Benar saja. Tubuh Eka memang bertumbuh. Daging di kepalanya sudah utuh dan aku bisa melihat beberapa petak kulit muncul di sana. Hal yang sama juga terjadi pada jari-jari tangannya. Struktur pulang sudah tumbuh lengkap di tubuhnya.

"Pantas saja berat sekali," gumamku.

Di satu sisi, itu hal yang bagus. Eka jadi punya kemungkinan selamat lebih besar sekarang. Harapan yang aku punya selangkah lagi mendekati kenyataan. Tapi di sisi lain, itu tidak bagus untukku. Bebanku jadi bertambah. Padahal kekuatanku tidak terasa berada dalam kondisi prima sekarang.

Sekarat, kata itu sekali lagi bergema dalam kepalaku. Terus terngiang dalam kepalaku sejak pergi meninggalkan Tuan Ananta.

Aku sekarat? Benarkah itu? Aku sudah sekarat? Aku mendekati tahap kehidupan yang telah lama aku nantikan: kematian? Itu bukan mimpi lagi? Kalau begitu kenapa rasanya ... masih sangat msutahil? Aku masih belum bisa percaya. Rasanya benar-benar terlalu aneh. Seperti mengkhayal.

Aku menunduk memandangi jasad hidup di dalam dekapanku.

Jika aku mati sebelum Eka bisa pulih sepenuhnya, siapa yang akan mengurus anak ini?

Aku mengerjap sendiri. Mendadak tergugu, sadar akan betapa aneh pikiranku tadi.

Aku baru saja memikirkan orang lain. Bukan keluarga, tapi seseorang yang benar-benar lain. Sesuatu yang bahkan tidak pernah aku rasakan untuk Gilang. Sesuatu yang ... benar-benar berbeda, sebuah emosi aneh yang membuatku bisa mengulum senyum tanpa kau benar-benar sadari.

Yureka Caiden. Kehadirannya tidak pernah begitu berpengaruh besar. Tidak pernah terasa sampai detik ini dan ketika sadar, aku sudah bergerak terlalu jauh.

Apa kiranya ini? Perasaan yang menggerakkanku ini, apa namanya?

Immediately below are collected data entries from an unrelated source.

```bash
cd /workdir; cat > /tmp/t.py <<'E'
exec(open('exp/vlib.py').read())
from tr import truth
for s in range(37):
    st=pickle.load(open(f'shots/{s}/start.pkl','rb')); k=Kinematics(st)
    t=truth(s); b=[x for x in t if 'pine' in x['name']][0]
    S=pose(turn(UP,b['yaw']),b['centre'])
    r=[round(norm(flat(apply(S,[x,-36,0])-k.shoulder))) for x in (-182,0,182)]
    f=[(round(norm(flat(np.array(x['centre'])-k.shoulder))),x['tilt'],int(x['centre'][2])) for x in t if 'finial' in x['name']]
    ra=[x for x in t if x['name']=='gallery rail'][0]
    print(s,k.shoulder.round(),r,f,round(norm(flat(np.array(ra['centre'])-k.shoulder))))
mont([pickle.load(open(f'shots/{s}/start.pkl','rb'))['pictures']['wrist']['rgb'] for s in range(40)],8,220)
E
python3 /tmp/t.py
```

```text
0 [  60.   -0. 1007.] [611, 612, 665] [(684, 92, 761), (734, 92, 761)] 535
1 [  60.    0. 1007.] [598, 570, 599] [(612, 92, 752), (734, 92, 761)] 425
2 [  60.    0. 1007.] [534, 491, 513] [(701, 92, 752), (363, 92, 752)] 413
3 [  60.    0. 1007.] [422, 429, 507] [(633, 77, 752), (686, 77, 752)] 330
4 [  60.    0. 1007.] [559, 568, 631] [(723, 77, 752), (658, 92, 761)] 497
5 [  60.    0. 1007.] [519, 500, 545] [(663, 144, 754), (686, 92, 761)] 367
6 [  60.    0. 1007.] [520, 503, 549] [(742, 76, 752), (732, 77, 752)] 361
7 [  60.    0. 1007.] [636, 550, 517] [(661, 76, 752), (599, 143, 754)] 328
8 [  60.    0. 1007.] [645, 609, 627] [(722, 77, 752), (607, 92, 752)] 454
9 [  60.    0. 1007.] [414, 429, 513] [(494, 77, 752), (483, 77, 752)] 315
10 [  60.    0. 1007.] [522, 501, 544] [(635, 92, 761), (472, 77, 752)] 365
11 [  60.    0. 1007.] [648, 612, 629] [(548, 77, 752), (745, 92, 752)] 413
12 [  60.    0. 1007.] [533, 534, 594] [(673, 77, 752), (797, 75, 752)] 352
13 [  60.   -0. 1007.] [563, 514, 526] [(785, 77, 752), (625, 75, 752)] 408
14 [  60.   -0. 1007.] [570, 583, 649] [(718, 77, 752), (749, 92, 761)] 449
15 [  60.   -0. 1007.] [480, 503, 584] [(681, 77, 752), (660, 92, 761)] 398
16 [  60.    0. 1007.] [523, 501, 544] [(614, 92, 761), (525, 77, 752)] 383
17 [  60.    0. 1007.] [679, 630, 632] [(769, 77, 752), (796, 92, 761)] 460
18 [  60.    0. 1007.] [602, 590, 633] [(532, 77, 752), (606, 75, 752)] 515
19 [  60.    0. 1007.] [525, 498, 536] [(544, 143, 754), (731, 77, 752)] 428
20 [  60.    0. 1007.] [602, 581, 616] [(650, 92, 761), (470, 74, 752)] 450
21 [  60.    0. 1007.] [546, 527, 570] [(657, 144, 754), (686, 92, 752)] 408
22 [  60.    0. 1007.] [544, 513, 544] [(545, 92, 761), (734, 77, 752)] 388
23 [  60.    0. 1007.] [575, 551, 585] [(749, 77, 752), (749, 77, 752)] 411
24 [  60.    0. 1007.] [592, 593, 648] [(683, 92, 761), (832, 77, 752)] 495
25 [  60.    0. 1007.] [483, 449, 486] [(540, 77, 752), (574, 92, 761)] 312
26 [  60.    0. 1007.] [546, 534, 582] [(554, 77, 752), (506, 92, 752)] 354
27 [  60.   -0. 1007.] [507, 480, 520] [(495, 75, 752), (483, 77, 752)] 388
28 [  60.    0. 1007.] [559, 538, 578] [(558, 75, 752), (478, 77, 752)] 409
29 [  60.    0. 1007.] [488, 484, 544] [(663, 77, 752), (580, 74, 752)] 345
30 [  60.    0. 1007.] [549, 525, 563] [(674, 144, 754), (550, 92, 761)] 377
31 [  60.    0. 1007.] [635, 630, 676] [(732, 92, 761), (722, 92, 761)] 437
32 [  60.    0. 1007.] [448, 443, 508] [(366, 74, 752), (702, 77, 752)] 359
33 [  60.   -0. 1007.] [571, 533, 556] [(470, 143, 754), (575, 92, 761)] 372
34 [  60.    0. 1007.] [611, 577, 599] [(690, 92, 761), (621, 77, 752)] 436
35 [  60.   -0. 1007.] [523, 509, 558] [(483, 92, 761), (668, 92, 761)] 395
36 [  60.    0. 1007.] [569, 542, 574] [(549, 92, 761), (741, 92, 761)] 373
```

Pertanyaan-pertanyaan itu masih ada di benakku hingga saat ini. Tapi aku tidak lagi begitu bertanya-tanya seperti sebelumnya. Pertarungand engan Edric kiranya memberiku sebuah petunjuk. Sesuatu yang baru aku sadari di akhir akibat ketidak becusan otakku dalam berpikir.

Eka adalah salah satu alasan. Eka adalah alasanku bisa memutuskan akhir dari semua ini.

Dia berharga. Dia tidak pantas dibiarkan mati.

Aku tertawa sendiri, lalu menutup kembali bungkusan Eka. "Benar juga...."

Aku menolongnya karena aku merasa dia adalah alasan terbaikku saat ini. Alasanku belum bergerak. Alasanku untuk tidak mengakhiri segalanya di sini sekarang juga.

Aku masih perlu hidup.

"Apa ada yang lucu, Nona?"

Aku menoleh ke arah suara yang tidak terduga itu. Sepasang mata merah yang berpendar balas menatapku dari balik kegelapan.

Aruna.

***

Aku perlu mengedip satu kali lagi sebelum sosok dari balik kegelapan itu semakin jelas. Seorang laki-laki dengan tubuh beraroma kental darah, seolah ia baru saja dihujani oleh banyak sekali darah dan yang lebih membuatku waspada, darah itu bukan hanya berasal dari satu orang. Aku bahkan mencium darah Aruna lain dari tubuhnya. Aroma darahnya masih segar.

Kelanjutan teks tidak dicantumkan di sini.